I'm also a pretty new caster. Also using ingotized range lead. I bought a Lee .452 45-230M mold. Used straight Alox as a lube. The only thing different is that I loaded them with 5.5gr of Unique. After 50 rounds the barrel of my Colt Combat Commander was clean as a whistle.

I did add 1% tin to the mix.

geargnasher
02-07-2012, 12:04 PM
No need to stand them on their base? That's nice. I've been standing up all my Alox lubed bullets. I definitely don't have the drying issues that other seem to have with Alox, my bullets are dry but slightly tacky after about an hour and a half, and perfect when left overnight, but 20 minutes would be nice.
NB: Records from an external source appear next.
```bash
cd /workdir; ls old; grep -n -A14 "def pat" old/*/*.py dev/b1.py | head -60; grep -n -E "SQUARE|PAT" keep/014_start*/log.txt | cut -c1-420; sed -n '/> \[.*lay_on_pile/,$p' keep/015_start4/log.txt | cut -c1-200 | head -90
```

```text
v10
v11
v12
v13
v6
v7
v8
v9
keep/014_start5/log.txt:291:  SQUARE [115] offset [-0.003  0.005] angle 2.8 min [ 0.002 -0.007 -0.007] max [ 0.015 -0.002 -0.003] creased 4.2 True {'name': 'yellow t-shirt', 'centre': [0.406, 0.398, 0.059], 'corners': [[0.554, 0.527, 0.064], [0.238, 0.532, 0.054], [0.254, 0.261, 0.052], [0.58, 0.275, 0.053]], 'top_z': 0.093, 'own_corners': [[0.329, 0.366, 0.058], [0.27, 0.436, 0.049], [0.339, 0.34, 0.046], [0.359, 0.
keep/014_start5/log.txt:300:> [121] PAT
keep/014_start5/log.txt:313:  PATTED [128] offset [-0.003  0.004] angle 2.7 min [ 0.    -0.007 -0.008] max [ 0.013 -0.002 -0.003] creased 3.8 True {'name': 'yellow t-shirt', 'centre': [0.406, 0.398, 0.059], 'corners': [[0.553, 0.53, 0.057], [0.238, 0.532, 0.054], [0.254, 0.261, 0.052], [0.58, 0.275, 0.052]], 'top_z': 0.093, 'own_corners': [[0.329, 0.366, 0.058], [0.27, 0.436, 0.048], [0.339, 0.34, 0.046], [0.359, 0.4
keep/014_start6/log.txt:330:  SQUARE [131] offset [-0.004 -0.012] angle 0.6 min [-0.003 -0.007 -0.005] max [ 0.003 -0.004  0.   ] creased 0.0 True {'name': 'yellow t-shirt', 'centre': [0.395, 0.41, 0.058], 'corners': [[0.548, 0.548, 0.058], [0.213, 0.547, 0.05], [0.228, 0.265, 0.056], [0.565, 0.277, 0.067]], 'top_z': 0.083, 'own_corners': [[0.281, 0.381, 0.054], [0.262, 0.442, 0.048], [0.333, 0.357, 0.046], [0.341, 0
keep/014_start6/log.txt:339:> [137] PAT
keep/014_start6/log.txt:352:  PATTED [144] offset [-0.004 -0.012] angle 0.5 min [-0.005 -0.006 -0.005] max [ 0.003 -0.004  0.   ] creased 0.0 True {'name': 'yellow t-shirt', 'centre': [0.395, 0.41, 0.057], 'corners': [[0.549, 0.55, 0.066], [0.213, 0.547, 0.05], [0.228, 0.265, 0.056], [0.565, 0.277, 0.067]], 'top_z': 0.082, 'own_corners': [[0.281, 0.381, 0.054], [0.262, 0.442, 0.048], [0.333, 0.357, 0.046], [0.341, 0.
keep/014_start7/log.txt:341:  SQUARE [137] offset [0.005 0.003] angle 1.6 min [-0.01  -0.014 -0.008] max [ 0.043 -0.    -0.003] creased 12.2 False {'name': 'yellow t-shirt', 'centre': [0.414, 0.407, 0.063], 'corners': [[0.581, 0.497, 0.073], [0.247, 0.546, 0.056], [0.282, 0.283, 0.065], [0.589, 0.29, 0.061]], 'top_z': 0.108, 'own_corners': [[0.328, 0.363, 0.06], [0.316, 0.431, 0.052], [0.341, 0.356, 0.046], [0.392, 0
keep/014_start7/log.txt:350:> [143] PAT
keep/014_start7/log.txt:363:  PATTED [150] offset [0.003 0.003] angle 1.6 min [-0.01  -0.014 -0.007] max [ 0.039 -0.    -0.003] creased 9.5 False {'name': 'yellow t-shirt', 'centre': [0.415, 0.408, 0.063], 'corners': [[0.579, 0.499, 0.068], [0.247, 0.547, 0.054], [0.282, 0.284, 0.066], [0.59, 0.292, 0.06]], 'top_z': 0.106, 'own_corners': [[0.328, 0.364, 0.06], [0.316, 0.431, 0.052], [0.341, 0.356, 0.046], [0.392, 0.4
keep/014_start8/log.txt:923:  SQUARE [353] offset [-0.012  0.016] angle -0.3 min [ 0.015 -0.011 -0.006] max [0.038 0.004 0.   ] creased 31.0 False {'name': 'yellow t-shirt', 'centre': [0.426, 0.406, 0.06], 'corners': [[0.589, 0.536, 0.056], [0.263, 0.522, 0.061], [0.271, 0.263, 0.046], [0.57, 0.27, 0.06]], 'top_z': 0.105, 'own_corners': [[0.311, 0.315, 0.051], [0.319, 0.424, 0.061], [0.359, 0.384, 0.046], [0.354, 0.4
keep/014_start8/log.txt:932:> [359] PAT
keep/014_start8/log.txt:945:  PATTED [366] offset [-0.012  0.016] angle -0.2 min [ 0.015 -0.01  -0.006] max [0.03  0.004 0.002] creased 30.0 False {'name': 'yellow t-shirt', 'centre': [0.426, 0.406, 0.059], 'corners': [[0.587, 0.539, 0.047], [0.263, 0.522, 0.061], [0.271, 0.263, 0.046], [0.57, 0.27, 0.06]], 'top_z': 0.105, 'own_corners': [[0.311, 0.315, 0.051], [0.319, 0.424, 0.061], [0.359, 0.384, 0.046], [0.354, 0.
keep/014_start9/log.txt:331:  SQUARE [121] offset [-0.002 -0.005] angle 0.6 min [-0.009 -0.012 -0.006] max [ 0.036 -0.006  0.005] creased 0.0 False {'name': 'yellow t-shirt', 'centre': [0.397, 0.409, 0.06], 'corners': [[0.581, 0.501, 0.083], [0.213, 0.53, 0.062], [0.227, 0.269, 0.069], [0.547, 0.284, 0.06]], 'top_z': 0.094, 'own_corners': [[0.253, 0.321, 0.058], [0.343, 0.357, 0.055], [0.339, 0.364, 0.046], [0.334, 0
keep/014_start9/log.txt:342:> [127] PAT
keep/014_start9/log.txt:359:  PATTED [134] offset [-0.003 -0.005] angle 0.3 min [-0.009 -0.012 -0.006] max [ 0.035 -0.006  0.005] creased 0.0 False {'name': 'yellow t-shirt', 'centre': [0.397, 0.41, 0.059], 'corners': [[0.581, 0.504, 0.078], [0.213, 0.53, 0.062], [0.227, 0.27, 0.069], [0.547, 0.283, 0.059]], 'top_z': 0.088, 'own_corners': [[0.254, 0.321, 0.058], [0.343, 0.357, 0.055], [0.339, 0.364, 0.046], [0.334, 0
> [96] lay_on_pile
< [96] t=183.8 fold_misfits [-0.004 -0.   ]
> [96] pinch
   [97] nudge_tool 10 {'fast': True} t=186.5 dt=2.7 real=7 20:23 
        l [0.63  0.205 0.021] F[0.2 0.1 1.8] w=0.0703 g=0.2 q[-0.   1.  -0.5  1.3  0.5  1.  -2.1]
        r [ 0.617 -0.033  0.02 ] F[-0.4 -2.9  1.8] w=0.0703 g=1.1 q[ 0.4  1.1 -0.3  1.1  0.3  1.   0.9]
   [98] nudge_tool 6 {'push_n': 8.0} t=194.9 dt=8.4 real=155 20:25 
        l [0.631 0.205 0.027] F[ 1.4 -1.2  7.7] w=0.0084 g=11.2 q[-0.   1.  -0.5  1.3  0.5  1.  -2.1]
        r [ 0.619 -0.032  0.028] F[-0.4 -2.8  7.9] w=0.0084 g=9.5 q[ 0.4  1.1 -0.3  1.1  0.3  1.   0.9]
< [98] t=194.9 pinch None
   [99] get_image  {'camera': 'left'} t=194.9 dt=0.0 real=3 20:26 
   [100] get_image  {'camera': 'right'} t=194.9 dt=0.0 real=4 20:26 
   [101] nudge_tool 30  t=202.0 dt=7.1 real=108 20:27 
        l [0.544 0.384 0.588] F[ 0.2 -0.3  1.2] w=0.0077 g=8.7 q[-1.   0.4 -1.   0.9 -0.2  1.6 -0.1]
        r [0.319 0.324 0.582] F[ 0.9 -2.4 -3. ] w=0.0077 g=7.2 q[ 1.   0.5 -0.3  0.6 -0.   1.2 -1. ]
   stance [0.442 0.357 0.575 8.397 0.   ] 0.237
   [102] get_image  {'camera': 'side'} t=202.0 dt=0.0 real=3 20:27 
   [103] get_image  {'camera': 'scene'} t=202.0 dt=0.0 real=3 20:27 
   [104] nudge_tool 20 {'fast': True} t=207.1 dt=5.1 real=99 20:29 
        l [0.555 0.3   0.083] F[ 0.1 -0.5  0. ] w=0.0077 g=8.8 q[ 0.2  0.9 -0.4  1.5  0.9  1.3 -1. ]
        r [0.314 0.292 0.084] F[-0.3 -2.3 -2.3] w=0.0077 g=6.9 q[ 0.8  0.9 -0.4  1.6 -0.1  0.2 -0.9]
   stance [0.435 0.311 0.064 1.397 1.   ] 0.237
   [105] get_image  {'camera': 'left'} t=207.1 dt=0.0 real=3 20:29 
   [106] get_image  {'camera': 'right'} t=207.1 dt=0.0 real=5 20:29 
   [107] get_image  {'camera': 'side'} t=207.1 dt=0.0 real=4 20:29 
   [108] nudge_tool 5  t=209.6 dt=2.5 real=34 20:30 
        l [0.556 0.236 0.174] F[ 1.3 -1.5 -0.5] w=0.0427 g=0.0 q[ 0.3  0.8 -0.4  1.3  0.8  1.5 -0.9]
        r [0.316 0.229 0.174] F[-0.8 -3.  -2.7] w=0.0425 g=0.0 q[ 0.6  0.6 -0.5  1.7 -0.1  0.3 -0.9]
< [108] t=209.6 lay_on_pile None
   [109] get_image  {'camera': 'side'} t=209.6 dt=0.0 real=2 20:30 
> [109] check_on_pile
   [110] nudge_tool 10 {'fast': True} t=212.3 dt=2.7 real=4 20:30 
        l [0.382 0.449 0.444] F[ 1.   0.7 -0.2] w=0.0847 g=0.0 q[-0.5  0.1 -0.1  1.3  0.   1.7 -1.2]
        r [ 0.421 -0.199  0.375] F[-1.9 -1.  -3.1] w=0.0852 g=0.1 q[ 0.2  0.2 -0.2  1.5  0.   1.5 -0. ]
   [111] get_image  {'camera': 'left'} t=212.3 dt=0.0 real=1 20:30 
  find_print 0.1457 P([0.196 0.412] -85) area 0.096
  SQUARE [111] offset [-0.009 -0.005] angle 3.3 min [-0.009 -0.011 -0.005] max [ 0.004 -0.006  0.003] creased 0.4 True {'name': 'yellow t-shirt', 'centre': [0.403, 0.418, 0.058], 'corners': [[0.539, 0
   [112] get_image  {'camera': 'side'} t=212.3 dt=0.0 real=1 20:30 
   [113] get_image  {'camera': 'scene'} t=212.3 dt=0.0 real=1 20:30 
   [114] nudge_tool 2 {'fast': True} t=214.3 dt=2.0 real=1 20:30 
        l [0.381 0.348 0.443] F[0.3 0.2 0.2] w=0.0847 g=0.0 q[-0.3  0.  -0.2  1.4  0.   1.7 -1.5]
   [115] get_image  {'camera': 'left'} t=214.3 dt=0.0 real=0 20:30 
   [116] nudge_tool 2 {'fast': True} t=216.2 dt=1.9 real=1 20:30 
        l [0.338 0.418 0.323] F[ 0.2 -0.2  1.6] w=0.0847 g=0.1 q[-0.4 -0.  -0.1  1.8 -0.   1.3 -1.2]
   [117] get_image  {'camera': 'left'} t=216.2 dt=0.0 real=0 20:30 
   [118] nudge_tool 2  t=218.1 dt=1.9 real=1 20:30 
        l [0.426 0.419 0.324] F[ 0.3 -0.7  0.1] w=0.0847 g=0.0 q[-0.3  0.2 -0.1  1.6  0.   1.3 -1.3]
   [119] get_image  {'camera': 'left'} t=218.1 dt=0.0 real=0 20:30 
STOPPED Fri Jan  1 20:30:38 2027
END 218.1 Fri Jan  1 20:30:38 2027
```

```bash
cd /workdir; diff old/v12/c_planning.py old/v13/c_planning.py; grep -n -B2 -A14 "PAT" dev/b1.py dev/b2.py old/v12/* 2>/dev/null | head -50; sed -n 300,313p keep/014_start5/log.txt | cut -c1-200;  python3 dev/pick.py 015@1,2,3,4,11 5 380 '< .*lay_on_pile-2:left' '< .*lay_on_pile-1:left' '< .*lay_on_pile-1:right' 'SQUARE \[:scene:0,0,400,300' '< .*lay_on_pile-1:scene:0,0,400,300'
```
Nope, just let them lay on their sides. When you do the second coat, do it very quickly because the second coat will tend to dissolve the first one slightly. The very thin, varnish-like coating from the correct amount of lube will be unaffected by laying down. You'll see.

Gear

NTD
02-07-2012, 01:44 PM
hmmm. My results were quite different.

I'm also a pretty new caster. Also using ingotized range lead. I bought a Lee .452 45-230M mold. Used straight Alox as a lube. The only thing different is that I loaded them with 5.5gr of Unique. After 50 rounds the barrel of my Colt Combat Commander was clean as a whistle.

I did add 1% tin to the mix.

The only thing different that mattered was your tin buddy:wink: That's what made all the difference in the world. I don't think I had a lick of tin in my alloy. Glad you had good results. I do now as well, thanks to the tin.

Thanks Gear, look forward to giving it a try.